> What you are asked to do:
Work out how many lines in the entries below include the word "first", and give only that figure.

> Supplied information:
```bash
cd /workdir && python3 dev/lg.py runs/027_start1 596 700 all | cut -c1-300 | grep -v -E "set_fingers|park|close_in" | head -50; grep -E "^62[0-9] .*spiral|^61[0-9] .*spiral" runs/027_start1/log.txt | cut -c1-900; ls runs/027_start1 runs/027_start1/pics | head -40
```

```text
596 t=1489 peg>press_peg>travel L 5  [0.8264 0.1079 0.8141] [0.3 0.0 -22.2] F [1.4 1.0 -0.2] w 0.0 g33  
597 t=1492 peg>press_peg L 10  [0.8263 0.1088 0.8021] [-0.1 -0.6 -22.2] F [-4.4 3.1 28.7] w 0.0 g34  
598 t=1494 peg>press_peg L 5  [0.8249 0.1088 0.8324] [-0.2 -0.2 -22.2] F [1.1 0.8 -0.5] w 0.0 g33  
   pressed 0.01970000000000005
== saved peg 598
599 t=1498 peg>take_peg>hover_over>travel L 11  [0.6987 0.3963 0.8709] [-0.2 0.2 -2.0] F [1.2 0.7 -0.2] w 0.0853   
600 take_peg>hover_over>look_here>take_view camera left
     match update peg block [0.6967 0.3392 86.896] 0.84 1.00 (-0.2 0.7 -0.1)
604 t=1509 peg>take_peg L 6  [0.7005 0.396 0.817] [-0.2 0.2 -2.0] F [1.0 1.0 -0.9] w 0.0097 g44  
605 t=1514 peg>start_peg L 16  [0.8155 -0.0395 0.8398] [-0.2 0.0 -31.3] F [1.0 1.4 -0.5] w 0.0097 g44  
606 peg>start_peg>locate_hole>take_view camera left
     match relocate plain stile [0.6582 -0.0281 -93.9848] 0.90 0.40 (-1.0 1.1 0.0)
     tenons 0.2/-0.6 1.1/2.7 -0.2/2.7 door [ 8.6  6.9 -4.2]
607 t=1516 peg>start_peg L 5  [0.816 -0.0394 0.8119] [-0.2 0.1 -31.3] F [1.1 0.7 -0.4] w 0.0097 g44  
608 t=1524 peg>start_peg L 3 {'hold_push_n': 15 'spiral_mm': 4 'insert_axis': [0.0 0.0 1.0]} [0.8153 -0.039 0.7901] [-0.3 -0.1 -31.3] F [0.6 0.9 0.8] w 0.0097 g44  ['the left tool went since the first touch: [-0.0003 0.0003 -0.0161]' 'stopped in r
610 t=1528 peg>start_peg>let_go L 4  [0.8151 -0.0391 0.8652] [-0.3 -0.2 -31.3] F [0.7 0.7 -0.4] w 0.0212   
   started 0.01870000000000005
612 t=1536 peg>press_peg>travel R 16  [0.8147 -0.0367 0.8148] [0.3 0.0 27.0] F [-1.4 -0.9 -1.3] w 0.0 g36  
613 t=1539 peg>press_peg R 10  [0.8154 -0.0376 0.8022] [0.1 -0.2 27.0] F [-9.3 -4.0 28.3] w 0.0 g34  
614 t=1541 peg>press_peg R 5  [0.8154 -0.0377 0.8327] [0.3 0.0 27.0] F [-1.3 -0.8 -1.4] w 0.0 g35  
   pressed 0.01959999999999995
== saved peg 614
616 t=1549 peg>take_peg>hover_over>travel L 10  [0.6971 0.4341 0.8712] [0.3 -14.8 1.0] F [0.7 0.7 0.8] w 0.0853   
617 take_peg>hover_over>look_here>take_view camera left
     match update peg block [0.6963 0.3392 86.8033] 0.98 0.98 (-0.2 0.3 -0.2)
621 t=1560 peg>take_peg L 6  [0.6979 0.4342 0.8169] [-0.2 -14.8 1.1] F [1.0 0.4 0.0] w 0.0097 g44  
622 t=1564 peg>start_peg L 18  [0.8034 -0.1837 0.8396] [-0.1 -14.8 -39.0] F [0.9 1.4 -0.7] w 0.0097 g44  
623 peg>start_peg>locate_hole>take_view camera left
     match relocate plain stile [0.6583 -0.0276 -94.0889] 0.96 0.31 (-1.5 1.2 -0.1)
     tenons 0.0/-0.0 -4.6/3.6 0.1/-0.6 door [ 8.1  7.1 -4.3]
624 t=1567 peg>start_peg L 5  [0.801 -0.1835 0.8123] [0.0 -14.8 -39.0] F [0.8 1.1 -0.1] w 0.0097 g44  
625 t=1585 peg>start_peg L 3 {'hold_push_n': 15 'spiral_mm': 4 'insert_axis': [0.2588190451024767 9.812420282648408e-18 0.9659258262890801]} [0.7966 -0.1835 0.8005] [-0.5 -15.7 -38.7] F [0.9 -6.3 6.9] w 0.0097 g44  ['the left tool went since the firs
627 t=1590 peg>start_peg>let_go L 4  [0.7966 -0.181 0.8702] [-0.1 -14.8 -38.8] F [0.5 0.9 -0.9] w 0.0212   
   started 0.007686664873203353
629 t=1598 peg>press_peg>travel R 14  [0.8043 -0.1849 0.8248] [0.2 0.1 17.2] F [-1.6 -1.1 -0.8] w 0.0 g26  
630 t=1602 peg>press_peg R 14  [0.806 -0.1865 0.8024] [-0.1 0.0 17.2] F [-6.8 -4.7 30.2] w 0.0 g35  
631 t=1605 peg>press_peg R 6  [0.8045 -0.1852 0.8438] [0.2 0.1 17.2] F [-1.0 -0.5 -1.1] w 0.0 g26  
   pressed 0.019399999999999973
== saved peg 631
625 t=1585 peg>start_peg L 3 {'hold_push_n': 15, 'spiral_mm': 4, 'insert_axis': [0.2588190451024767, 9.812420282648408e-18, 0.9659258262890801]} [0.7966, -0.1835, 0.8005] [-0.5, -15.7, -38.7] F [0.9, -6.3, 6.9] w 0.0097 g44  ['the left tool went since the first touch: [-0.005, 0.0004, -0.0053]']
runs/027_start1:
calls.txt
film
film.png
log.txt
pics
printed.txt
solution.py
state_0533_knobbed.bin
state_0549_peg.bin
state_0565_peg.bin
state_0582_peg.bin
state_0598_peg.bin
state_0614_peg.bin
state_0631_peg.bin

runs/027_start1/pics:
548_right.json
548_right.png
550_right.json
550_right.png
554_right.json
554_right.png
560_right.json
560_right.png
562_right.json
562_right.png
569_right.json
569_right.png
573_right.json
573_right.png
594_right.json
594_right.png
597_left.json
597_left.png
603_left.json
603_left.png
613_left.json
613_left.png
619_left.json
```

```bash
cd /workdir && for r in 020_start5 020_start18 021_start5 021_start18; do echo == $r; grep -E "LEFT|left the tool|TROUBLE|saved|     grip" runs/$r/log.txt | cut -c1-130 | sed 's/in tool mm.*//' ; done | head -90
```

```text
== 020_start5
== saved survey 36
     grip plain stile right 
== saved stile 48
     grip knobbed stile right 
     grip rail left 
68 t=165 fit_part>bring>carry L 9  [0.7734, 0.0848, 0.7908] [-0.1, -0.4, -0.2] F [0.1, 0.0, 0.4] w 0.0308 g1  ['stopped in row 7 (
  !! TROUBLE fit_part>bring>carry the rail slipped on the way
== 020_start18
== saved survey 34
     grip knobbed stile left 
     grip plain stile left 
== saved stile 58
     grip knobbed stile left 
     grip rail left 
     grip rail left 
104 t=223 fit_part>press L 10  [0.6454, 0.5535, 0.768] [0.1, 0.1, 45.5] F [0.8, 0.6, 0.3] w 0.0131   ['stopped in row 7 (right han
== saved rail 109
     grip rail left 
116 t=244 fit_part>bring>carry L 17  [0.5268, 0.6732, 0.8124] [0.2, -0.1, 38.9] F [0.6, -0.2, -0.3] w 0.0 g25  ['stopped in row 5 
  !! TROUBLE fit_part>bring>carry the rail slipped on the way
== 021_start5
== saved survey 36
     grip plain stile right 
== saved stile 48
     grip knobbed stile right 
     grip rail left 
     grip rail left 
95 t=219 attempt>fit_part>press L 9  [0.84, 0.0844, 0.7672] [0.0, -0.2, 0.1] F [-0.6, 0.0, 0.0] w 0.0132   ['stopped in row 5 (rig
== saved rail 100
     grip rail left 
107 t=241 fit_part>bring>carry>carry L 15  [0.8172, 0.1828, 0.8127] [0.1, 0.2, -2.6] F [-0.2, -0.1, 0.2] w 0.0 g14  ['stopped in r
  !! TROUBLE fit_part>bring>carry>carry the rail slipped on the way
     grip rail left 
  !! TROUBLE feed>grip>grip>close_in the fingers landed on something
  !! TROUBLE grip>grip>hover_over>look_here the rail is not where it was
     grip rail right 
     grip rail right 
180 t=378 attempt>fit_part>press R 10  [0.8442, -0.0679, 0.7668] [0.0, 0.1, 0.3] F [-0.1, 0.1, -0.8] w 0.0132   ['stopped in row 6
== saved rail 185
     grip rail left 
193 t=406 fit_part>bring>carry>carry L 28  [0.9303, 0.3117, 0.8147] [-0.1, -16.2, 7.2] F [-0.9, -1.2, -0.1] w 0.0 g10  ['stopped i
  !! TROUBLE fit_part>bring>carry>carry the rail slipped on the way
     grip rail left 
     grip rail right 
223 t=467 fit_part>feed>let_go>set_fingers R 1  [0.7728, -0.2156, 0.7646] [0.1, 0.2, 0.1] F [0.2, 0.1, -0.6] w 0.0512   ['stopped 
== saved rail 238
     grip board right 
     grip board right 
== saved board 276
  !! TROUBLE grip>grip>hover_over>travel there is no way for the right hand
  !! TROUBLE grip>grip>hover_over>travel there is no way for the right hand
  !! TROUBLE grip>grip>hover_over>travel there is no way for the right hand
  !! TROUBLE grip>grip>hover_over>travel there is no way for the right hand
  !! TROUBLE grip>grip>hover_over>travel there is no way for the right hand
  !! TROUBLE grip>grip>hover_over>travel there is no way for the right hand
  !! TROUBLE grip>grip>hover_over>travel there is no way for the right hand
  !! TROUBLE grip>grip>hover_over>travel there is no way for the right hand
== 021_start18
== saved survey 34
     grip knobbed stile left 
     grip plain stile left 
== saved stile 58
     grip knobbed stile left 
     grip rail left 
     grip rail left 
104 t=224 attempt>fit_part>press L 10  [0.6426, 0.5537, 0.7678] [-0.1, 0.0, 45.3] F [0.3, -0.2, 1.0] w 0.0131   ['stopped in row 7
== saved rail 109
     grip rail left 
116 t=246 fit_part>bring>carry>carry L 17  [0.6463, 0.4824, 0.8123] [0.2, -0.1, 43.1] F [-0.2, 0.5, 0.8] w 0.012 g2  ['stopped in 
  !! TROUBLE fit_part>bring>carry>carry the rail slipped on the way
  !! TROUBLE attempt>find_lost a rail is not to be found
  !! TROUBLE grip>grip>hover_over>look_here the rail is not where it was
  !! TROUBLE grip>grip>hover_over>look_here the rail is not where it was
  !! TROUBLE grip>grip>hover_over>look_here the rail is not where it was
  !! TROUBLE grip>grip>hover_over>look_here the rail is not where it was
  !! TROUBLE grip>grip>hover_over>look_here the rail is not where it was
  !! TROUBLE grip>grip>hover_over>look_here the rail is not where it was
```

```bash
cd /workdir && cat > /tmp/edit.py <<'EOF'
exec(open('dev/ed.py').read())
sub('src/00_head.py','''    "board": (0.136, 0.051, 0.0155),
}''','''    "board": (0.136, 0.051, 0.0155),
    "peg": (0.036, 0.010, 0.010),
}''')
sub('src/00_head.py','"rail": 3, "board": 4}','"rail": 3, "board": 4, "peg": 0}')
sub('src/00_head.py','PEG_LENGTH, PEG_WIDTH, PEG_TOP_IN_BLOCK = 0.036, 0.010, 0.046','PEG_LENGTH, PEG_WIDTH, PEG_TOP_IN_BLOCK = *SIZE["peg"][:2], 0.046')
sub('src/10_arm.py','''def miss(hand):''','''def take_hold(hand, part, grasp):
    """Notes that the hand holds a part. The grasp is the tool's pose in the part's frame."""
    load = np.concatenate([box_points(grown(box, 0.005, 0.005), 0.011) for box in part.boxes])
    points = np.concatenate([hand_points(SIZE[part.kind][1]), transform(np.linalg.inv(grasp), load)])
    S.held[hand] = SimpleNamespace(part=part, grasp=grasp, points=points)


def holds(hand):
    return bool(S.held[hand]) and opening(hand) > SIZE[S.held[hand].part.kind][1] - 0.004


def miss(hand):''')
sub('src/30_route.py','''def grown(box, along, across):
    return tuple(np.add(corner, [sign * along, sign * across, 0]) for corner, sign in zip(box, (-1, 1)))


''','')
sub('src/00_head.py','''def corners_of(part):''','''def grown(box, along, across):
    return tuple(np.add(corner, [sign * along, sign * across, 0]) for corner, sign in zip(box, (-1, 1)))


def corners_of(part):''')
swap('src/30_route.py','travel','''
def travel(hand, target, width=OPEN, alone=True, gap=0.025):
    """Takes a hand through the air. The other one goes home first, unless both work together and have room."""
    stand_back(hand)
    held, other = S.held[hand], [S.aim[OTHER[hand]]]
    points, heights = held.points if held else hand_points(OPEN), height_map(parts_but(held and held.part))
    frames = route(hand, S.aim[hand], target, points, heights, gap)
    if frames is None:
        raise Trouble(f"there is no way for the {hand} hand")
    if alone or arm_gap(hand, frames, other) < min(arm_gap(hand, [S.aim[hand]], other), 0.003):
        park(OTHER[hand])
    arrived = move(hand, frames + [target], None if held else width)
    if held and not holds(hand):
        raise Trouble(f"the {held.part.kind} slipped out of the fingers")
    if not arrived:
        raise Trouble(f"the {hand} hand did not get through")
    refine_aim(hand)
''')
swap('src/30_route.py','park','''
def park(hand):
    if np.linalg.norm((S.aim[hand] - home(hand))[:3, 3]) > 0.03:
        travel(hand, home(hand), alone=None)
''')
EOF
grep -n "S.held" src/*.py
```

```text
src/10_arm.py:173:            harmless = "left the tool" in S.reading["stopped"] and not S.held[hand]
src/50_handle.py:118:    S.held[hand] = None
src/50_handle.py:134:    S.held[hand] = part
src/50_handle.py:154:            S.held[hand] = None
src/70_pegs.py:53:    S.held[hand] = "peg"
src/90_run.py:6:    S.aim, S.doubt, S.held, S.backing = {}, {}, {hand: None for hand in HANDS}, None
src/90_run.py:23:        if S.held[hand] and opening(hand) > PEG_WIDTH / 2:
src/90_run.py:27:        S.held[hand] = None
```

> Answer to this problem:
3